How can IT systems be made more secure?
"The security risks for IT systems are manifold," says Jörn Müller-Quade. The professor of IT security heads the research group "Cryptography and Security" at the Institute for Information Security and Reliability (KASTEL) at the Karlsruhe Institute of Technology (KIT), and is director at the Research Centre for Information Technology (FZI). "The most well known are certainly malware and classic hacker attacks. But many attacks go unnoticed, such as when systems are spied on and information about their vulnerability is collected." These no longer come only from computer obsessives who want to try out their skills. Other groups also use them for various purposes: For example, criminals encrypt computers with ransomware, only to release them again for a ransom. The military apparatuses of states try to weaken the infrastructure of their opponents via digital means. And the secret services also use special programs, for example, to learn more about the economies of friend and foe.

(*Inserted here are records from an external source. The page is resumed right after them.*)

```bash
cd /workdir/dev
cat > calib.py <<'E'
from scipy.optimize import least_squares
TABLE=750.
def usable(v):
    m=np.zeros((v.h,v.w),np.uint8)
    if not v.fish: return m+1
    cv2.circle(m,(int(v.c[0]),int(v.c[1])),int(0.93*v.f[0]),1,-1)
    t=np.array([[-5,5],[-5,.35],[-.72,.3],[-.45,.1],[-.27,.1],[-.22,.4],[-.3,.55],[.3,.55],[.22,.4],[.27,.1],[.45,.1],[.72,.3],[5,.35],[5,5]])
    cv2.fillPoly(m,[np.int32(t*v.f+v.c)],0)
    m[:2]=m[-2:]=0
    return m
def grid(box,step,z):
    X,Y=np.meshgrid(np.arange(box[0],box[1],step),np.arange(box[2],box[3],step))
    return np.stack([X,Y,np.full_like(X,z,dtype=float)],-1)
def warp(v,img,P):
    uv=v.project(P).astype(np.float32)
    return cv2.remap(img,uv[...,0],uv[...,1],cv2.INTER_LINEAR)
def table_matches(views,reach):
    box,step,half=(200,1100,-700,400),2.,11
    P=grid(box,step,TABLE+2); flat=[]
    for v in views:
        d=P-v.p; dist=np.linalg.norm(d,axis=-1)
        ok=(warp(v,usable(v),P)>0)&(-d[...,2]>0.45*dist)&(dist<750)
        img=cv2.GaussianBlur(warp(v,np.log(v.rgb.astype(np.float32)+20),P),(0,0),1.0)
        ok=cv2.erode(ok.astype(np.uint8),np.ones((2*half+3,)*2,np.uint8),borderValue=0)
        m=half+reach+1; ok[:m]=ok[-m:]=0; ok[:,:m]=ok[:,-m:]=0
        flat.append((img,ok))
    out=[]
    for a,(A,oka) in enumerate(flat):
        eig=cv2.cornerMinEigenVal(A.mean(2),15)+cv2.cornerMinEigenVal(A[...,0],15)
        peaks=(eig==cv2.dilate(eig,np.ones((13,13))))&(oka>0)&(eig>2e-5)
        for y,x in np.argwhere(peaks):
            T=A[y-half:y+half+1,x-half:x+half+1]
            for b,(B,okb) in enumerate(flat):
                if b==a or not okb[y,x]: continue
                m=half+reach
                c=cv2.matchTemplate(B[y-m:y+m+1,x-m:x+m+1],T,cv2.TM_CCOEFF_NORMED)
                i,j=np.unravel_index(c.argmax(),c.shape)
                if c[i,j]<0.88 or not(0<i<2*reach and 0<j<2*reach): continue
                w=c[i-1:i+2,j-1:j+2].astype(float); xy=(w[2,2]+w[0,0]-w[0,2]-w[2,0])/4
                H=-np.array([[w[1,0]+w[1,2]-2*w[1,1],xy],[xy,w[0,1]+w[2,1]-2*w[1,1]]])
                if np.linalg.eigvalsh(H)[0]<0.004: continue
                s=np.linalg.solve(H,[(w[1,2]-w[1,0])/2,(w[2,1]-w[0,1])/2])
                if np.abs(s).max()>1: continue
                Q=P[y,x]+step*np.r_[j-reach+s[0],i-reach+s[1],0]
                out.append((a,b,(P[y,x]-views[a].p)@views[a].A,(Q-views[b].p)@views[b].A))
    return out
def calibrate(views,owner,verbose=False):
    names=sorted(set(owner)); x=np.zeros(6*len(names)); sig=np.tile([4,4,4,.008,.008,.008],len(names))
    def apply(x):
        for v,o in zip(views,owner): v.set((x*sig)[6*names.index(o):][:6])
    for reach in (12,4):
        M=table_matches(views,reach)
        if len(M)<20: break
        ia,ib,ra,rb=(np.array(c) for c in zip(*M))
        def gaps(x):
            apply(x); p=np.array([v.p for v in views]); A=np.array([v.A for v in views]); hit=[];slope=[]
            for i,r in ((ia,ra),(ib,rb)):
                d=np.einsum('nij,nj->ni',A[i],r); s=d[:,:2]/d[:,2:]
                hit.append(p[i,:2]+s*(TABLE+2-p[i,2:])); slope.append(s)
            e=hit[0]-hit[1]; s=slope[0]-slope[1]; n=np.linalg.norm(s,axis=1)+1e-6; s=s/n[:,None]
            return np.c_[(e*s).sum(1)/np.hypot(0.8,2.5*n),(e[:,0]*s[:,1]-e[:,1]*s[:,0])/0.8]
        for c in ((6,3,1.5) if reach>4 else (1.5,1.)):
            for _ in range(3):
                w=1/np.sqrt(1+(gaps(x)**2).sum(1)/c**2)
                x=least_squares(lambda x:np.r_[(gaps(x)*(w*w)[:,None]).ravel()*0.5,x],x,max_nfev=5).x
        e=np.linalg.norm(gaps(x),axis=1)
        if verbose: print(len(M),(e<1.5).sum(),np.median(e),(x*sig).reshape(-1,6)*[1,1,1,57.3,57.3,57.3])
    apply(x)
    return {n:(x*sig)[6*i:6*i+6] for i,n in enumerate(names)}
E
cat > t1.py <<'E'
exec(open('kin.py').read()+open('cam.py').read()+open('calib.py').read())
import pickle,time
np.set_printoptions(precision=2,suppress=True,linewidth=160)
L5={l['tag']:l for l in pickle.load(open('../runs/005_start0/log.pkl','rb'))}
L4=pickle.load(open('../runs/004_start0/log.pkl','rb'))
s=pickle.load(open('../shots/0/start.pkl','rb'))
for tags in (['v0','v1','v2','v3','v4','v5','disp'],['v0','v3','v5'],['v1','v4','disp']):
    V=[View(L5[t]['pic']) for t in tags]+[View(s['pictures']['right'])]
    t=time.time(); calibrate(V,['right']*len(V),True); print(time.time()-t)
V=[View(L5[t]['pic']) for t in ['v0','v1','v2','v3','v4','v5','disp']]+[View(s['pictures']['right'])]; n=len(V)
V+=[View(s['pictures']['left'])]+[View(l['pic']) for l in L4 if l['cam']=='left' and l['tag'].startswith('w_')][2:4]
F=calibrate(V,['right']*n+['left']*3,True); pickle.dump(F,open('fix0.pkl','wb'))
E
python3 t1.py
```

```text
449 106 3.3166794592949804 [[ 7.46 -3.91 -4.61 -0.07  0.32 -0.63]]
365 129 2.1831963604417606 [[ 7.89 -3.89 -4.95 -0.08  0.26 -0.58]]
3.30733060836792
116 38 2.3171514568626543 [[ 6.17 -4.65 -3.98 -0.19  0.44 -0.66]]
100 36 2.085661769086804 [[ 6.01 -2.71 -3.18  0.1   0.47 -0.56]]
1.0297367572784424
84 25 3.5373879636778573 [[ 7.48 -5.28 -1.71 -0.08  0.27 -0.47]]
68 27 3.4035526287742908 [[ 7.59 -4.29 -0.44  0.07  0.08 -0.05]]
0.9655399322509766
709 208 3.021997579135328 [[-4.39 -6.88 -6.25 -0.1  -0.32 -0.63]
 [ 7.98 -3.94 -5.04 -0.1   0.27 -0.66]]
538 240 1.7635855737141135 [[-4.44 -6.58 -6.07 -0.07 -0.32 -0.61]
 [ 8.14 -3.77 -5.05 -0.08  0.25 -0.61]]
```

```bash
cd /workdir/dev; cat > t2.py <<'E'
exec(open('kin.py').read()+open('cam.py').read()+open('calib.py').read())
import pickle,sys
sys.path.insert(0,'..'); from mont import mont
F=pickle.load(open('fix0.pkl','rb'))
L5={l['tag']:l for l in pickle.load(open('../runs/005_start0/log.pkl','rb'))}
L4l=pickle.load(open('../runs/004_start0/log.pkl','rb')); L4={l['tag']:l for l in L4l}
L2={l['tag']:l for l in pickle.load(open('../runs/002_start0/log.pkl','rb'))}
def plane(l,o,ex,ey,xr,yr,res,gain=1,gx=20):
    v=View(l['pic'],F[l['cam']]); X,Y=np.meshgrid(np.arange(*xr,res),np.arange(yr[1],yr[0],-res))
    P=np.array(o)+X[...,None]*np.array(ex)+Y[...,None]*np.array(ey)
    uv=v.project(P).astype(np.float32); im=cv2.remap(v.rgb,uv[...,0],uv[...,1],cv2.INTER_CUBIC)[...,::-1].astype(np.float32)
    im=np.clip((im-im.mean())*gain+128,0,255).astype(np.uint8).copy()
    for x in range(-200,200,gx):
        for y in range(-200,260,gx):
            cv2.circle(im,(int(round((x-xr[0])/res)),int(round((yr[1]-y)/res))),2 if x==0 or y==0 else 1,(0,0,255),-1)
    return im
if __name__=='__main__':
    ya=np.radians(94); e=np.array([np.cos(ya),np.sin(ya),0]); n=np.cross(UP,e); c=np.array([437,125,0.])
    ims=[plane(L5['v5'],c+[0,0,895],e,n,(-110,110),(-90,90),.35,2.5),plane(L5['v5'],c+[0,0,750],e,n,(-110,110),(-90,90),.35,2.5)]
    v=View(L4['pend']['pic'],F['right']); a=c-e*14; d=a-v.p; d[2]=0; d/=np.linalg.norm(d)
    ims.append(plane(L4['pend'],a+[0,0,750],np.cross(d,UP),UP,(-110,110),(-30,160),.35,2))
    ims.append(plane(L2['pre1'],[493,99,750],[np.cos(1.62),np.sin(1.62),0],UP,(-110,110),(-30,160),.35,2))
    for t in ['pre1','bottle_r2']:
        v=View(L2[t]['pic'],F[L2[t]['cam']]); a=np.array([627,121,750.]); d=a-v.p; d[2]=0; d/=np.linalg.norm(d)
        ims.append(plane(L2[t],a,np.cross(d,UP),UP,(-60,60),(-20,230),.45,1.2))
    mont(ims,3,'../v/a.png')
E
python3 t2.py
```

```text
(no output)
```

Yet the attackers seem to have a fundamental advantage. "There is indeed an asymmetry in IT security," explains Jörn Müller-Quade. "The defenders have to close all security gaps, while the attackers only have to find one that is open." The only exception to this rule, adds the expert on encryption, would apply to cryptography. "Here we know since the revelations of Edward Snowden that even the NSA cut its teeth on modern encryption methods." However, and this too is shown by the revelations, the secret service got hold of the desired data by other means. For Jörn Müller-Quade, it is therefore clear: "The biggest challenge we face is overall system security." So, it is of little use if the heavy steel door is firmly locked with five bolts, but the window is half open.
This challenge grows all the more as system boundaries fall with increasing speed. This is because today it is no longer only computers and telephones that are connected to each other via the network. Power stations and industrial plants, refrigerators and televisions, or smart home systems and electricity meters also exchange information with each other. "We should not network everything that can theoretically be networked," says the IT expert. "Because many people don't see the scalability of cyber attacks." What he means by this is easily explained with a trip to the classic gangster milieu: In the offline world, the number of burglaries scales with the number of burglars. Because even the fastest thief can only break into a certain number of buildings per night. "With cyber attacks, this is no longer the case," says Jörn Müller-Quade. "Here, there are hardly any resource limits for a capable attacker."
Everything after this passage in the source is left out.